Professor Tegmax’s use of German caused a huge increase in spittle. “That is why I am here, Professor Tegmax, I would like the university to fund my research. Pikovski just found pixelation. Our entire reality is encoded in the event horizon of some black hole. Why do we live on a black hole? Why is language the discovery tool for reality? You must support my research, Professor!”

“Get out, you and your crackpot ideas. Pixelation, indeed. Until the entire scientific community can understand and agree with Pikovski’s research, pixelation and the Holographic principle are not reality!”

“That Professor, I completely agree with,” Mark murmured as he left Professor Tegmax’s office for the last time.


“So Imuthes, what is different with this iteration of the encoding?

“Prefect, we placed the simulation in our future, not our present or past. I did, though, add much of our history into the iteration. The encoding of the simulation is holographic and the learning method is our language. This simulation is intended to tell us what it is like living on an event horizon. Its goal is to ascertain if there is a way to leave the prison of the event horizon. Can our frozen reality leak away from Sekhmet? In the 314th iteration, the simulation has just discovered the holographic reality. Even though it has discovered that it is trapped on the outer edge of a black hole, it appears that it is continuing discovery. The simulation science continues!”

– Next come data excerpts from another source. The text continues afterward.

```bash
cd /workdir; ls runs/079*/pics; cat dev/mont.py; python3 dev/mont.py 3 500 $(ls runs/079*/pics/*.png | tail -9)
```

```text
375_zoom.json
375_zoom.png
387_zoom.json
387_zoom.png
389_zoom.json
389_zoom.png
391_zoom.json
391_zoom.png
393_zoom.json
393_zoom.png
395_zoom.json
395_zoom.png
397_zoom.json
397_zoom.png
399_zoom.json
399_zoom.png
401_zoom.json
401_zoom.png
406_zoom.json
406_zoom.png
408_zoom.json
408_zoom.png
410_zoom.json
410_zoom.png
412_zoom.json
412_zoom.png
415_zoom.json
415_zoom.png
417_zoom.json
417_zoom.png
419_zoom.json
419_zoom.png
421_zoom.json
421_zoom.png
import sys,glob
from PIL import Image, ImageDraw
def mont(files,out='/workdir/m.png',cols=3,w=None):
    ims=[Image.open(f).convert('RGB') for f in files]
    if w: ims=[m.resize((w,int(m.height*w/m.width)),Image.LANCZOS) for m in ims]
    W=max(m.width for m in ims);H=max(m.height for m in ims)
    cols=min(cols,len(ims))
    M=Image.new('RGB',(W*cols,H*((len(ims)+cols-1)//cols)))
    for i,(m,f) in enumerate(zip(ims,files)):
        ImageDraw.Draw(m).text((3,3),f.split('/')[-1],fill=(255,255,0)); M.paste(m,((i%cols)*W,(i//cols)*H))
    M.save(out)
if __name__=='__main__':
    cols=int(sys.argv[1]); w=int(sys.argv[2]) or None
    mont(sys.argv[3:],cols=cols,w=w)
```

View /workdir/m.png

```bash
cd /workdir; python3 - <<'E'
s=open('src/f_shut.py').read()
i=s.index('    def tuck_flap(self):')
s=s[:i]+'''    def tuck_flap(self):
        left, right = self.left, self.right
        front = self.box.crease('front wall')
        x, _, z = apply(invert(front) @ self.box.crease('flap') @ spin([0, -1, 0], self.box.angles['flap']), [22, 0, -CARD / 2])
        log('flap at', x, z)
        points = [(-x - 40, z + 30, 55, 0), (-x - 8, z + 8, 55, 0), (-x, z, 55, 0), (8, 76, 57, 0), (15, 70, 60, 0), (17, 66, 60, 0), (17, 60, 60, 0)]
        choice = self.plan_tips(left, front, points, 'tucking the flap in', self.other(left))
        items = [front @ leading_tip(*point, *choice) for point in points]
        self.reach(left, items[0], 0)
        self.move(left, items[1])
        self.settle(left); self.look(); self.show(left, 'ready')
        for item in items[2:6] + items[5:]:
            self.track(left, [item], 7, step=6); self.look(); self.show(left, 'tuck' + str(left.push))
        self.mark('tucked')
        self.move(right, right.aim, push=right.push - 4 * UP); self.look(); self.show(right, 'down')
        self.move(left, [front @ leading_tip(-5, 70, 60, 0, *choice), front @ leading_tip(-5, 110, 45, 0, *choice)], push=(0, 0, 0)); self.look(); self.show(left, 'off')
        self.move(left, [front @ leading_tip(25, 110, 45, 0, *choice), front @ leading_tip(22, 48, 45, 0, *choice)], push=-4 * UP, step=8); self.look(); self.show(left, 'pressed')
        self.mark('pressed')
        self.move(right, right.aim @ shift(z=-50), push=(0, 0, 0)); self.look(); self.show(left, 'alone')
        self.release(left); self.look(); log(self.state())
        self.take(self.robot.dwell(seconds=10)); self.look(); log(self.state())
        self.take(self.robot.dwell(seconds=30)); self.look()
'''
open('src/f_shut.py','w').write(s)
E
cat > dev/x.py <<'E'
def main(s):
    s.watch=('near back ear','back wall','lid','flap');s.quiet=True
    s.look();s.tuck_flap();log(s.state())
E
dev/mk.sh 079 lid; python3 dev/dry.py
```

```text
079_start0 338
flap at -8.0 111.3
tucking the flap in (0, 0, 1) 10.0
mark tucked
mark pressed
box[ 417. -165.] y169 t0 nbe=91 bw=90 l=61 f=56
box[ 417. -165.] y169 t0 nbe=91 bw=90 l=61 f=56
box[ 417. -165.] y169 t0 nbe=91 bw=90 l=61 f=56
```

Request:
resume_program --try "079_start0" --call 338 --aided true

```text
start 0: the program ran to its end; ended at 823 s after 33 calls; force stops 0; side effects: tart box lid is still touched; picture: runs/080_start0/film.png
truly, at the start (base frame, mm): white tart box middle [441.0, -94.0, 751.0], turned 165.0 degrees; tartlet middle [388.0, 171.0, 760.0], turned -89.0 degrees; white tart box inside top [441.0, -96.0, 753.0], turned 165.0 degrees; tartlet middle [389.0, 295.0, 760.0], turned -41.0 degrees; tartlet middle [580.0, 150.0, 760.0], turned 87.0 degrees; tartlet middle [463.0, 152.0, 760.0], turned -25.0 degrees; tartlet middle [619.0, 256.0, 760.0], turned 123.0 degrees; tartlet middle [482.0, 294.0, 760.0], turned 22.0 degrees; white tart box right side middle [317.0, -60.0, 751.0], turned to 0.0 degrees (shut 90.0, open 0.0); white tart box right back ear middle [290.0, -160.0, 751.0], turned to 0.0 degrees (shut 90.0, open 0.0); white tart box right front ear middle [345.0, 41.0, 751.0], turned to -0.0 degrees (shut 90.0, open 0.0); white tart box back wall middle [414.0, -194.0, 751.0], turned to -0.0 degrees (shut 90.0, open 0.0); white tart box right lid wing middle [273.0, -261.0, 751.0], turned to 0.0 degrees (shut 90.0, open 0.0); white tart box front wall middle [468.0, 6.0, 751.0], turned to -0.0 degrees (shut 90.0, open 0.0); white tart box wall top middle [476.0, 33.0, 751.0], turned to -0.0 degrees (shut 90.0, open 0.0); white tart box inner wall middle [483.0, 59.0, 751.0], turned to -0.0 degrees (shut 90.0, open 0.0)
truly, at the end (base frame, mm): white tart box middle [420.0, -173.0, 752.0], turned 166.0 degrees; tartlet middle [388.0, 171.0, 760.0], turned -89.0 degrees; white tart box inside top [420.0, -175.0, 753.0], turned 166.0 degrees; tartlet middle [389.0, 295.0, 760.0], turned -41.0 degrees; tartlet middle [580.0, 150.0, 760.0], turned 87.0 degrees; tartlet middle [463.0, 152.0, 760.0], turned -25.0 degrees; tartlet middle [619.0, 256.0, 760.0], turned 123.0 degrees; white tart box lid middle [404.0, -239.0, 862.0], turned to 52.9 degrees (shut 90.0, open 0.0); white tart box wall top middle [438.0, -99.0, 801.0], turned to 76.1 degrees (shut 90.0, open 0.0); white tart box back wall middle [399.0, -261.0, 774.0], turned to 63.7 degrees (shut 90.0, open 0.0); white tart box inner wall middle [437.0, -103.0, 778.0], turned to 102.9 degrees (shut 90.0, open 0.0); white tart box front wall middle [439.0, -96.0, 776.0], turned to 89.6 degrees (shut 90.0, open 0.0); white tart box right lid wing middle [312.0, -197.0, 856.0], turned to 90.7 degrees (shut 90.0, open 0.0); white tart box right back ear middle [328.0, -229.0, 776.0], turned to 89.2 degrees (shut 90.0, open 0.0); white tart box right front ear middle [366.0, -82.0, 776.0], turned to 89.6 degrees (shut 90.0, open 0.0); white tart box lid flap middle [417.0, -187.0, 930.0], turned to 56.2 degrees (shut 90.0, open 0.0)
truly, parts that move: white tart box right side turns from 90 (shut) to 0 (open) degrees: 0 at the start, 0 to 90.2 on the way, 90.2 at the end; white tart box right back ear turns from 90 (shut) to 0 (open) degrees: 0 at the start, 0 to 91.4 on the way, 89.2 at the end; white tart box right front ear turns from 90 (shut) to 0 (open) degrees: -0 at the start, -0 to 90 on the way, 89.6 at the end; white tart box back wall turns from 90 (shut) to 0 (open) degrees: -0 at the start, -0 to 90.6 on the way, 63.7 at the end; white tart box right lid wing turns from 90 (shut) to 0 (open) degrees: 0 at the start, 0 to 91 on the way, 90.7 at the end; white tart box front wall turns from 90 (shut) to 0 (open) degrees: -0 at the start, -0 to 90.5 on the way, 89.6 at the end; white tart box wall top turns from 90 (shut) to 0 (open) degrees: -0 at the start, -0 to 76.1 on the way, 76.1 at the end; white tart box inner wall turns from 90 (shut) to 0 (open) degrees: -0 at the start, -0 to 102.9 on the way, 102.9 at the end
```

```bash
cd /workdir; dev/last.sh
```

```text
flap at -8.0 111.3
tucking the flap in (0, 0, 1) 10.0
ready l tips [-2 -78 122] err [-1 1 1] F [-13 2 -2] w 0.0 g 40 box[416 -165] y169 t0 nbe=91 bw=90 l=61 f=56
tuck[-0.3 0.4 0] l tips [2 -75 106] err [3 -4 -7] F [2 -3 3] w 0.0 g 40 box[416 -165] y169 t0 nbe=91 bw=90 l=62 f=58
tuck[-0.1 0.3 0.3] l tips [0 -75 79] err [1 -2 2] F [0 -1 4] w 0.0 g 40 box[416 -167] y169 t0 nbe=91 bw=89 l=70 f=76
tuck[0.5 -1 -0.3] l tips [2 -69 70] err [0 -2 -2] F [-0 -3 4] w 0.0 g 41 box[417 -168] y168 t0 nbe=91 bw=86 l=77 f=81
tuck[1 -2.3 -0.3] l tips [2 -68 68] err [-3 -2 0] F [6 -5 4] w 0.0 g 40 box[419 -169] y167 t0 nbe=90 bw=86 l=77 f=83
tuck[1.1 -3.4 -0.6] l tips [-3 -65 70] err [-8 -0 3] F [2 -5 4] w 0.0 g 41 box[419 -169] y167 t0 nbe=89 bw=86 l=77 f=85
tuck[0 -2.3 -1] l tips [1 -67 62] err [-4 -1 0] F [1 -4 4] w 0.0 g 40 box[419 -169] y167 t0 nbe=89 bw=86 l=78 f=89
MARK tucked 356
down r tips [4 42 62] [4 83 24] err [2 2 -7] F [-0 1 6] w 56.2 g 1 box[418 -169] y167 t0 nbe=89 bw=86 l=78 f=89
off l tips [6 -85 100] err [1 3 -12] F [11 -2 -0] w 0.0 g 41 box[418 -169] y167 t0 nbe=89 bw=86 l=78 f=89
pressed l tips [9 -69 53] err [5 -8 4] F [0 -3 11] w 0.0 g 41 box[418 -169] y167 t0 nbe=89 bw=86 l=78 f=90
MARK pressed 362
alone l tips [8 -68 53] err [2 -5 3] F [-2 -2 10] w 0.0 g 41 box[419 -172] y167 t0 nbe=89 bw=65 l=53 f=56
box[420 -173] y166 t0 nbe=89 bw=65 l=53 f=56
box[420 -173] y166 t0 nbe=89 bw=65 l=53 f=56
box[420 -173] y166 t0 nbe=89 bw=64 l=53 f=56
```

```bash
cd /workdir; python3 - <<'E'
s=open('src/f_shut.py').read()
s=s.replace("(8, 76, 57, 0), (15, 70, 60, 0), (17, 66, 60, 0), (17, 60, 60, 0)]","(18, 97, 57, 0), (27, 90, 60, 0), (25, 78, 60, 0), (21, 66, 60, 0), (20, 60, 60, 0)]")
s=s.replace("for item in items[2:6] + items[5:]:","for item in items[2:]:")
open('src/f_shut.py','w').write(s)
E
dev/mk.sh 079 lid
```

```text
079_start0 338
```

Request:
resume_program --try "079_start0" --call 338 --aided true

“What was your bias Imuthes? What did you do this time to keep the Encoding alive?”

“Qa’a, we encoded a bias for hope.”

“Ah, my dear Imuthes, you give hope back to me on this day. The array gives us light and saved our world from being torn apart. Yet, it will not save us from the same fate as our simulation. So be it, launch the simulation to the Lagrange point. Someday, may a great civilization discover our simulation still at work looking for or having found a reality for leaving the event horizon.”